キリスト教会は毎週日曜日に礼拝を守りますが、これはキリストが日曜日に復活されたので、それを記念して日曜日に礼拝を守っています。そのキリストの復活の出来事を記したのがきょうの箇所です。
「さて、安息日が終わって、週の初めの日の明け方に、マグダラのマリアともう一人のマリアが、墓を見に行」きました。
ユダヤ教の安息日は土曜日です。当時ユダヤでは1日を日没から日没までとしていたので、正確には金曜日の夕方の日没から土曜日の夕方の日没までが安息日です。
週の初めの日の明け方というのは、日曜日の朝のことです。
マグダラのマリアともう一人のマリアが、墓を見に行きました。イエスが十字架に掛けられたのが金曜日のことで、息を引き取られたのが午後3時頃のことです。日没が近づいており、日没になると安息日が始まります。安息日にはいかなる仕事もしてはならないという十戒の戒めがありますから(出エジプト 20:8~11)急ぎ葬りの支度をして埋葬しました。ですから丁寧に葬ることができませんでした。そこで女性たちはよい香りのする油を持って、金曜日にできなかったことをするために墓へと向かったのです。遺体は包帯をするように布で包みます。その布によい香りのする油を塗るのです。
墓に行くと、大きな地震が起こりました。当時の墓は、岩肌をくり抜き遺体を安置すると、入口を石で塞ぎました。その入口を塞ぐ石が地震で脇に転がったのでしょう。そこに天使がやって来て、石の上に座りました。それを当時の人は「大きな地震が起こった。主の天使が天から降って近寄り、石をわきへ転がし、その上に座った」と表現したのではと思います。あるいは、文字どおり天使が降ってきて、石を転がしたのかもしれません。
天使の「姿は稲妻のように輝き、衣は雪のように白かった。番兵たちは、恐ろしさのあまり震え上がり、死人のようになった」と言います。

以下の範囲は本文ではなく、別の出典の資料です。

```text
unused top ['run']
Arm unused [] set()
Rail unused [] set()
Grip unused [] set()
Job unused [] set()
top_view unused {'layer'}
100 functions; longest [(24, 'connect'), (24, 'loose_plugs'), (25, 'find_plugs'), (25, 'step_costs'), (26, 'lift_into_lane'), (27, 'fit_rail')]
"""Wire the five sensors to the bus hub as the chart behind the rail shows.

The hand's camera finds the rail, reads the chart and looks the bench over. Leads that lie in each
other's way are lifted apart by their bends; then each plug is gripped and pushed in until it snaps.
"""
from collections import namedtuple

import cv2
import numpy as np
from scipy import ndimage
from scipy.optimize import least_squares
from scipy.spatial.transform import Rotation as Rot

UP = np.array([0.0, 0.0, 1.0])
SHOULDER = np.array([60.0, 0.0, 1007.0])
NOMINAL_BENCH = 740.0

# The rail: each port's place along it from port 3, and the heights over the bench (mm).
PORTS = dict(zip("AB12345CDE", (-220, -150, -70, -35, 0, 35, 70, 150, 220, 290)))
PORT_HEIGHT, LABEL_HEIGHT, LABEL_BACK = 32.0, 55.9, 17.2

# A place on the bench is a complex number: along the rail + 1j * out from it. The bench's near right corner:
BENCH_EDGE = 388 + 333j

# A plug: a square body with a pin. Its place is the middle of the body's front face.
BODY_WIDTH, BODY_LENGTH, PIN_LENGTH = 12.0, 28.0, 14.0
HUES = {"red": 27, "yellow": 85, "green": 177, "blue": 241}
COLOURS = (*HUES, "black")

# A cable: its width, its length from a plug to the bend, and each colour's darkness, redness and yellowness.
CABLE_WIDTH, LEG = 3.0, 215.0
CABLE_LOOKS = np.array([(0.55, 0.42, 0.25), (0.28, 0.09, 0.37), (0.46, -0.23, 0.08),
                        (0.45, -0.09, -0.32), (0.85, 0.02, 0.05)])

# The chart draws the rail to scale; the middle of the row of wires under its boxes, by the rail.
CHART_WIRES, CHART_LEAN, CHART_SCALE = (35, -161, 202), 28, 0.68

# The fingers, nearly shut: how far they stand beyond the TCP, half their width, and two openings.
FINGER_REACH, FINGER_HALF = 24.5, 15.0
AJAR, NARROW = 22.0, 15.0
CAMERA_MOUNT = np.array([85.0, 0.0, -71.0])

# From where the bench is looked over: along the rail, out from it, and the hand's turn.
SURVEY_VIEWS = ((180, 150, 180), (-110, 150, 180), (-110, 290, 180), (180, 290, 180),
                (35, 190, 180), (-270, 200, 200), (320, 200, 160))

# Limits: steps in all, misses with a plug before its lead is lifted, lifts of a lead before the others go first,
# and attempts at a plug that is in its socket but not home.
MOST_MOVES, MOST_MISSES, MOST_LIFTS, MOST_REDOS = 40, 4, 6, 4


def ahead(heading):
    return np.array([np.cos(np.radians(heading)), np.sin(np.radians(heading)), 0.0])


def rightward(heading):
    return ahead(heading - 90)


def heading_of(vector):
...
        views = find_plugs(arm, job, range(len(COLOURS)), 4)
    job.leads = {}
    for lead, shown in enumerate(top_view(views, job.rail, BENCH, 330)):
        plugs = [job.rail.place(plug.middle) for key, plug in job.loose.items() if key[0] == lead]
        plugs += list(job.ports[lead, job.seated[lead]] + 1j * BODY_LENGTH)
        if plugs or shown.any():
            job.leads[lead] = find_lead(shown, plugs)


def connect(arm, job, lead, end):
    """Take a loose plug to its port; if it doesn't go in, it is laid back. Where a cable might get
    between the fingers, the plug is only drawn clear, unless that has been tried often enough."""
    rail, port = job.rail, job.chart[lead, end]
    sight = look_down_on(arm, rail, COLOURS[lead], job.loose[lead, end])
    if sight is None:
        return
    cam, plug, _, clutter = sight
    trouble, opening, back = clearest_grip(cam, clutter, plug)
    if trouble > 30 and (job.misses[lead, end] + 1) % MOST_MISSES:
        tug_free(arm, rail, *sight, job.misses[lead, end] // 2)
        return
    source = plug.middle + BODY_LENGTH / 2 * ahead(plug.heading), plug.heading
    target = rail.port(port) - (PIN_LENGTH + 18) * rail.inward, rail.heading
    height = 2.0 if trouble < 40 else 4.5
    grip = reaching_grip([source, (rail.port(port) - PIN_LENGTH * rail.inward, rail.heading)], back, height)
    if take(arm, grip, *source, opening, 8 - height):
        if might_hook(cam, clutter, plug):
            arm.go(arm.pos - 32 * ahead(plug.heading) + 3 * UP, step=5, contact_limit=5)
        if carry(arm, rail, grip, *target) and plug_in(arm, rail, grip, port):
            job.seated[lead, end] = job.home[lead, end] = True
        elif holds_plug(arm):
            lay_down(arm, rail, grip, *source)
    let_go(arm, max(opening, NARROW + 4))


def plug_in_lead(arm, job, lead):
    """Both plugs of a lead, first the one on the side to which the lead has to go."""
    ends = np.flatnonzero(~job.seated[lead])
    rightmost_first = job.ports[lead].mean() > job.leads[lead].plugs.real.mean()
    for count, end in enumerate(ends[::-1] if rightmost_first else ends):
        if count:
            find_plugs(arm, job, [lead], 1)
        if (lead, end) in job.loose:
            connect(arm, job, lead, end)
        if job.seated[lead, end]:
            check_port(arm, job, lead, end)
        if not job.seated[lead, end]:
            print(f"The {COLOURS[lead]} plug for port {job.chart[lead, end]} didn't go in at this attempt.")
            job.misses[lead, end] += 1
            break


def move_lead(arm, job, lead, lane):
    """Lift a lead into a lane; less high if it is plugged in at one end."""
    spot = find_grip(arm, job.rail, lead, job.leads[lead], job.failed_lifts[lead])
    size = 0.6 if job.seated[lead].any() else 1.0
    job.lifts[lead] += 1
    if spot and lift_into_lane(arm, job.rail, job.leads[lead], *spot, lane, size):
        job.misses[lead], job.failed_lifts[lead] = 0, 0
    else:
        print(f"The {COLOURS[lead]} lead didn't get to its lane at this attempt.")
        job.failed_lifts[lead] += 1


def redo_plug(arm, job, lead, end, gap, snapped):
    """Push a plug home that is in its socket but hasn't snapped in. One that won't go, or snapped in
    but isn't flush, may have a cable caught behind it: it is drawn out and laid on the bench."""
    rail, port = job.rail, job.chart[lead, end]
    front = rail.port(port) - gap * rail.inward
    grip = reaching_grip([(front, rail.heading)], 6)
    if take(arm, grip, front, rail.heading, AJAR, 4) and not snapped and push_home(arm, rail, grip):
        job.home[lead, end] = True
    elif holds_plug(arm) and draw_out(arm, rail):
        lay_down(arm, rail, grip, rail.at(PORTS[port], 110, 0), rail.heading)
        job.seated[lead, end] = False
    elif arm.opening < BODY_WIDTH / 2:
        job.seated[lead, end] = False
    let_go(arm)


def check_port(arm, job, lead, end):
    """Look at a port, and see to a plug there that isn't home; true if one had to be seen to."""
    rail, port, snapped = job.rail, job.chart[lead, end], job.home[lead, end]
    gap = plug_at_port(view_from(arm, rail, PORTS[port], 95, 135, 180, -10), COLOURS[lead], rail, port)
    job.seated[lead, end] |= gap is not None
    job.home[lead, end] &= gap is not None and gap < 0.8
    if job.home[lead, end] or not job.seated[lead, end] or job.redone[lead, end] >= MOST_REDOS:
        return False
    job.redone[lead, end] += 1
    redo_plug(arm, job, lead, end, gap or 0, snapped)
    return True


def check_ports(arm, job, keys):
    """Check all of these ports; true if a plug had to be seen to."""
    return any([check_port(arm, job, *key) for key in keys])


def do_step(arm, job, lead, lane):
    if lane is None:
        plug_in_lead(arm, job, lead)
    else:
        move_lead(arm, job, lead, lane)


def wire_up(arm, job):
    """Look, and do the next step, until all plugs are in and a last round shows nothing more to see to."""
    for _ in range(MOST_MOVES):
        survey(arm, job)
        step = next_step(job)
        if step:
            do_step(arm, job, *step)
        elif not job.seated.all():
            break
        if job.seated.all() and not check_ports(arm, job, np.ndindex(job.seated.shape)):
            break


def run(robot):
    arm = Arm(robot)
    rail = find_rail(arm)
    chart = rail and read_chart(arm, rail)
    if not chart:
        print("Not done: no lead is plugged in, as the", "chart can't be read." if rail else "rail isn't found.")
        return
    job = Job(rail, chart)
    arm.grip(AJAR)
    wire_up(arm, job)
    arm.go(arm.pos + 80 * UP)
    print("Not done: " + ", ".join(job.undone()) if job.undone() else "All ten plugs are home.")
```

天使は婦人たちに言います。「恐れることはない。十字架につけられたイエスを捜しているのだろうが、あの方は、ここにはおられない。かねて言われていたとおり、復活なさったのだ。さあ、遺体の置いてあった場所を見なさい。」
彼女たちは死後の葬りをするために墓にやって来たのですが、天使はイエスはもう墓にはいない、復活されたと告げます。
彼女たちは混乱しただろうと思います。二千年も昔の人だから復活を信じられる、というのではありません。復活は信じがたいことなのです。
彼女たちの当惑をよそに、天使は務めを与えます。「急いで行って弟子たちにこう告げなさい。『あの方は死者の中から復活された。そして、あなたがたより先にガリラヤに行かれる。そこでお目にかかれる。』確かに、あなたがたに伝えました。」
当時、女性の証言は認められていませんでした。しかしイエスの復活の証言は、女性たちに託されました。彼女たちは「恐れながらも大いに喜び、急いで墓を立ち去り、弟子たちに知らせるために走って行」きました。恐れよりも喜びが優ったのです。
「すると、イエスが行く手に立っていて、「おはよう」と言われたので、婦人たちは近寄り、イエスの足を抱き、その前にひれ伏し」ました。
ヘブライ語の挨拶は、神の祝福を祈り求める言葉です。「おはよう」という言葉は、もちろん普通に挨拶で使われる言葉なのですが、直訳するならば「喜びあれ、喜びがあるように」という言葉です。イエスが救いを成し遂げてくださったので「あなたに喜びがあるように」という日常の挨拶が、単なる挨拶ではなく内実のある意味ある言葉となったのです。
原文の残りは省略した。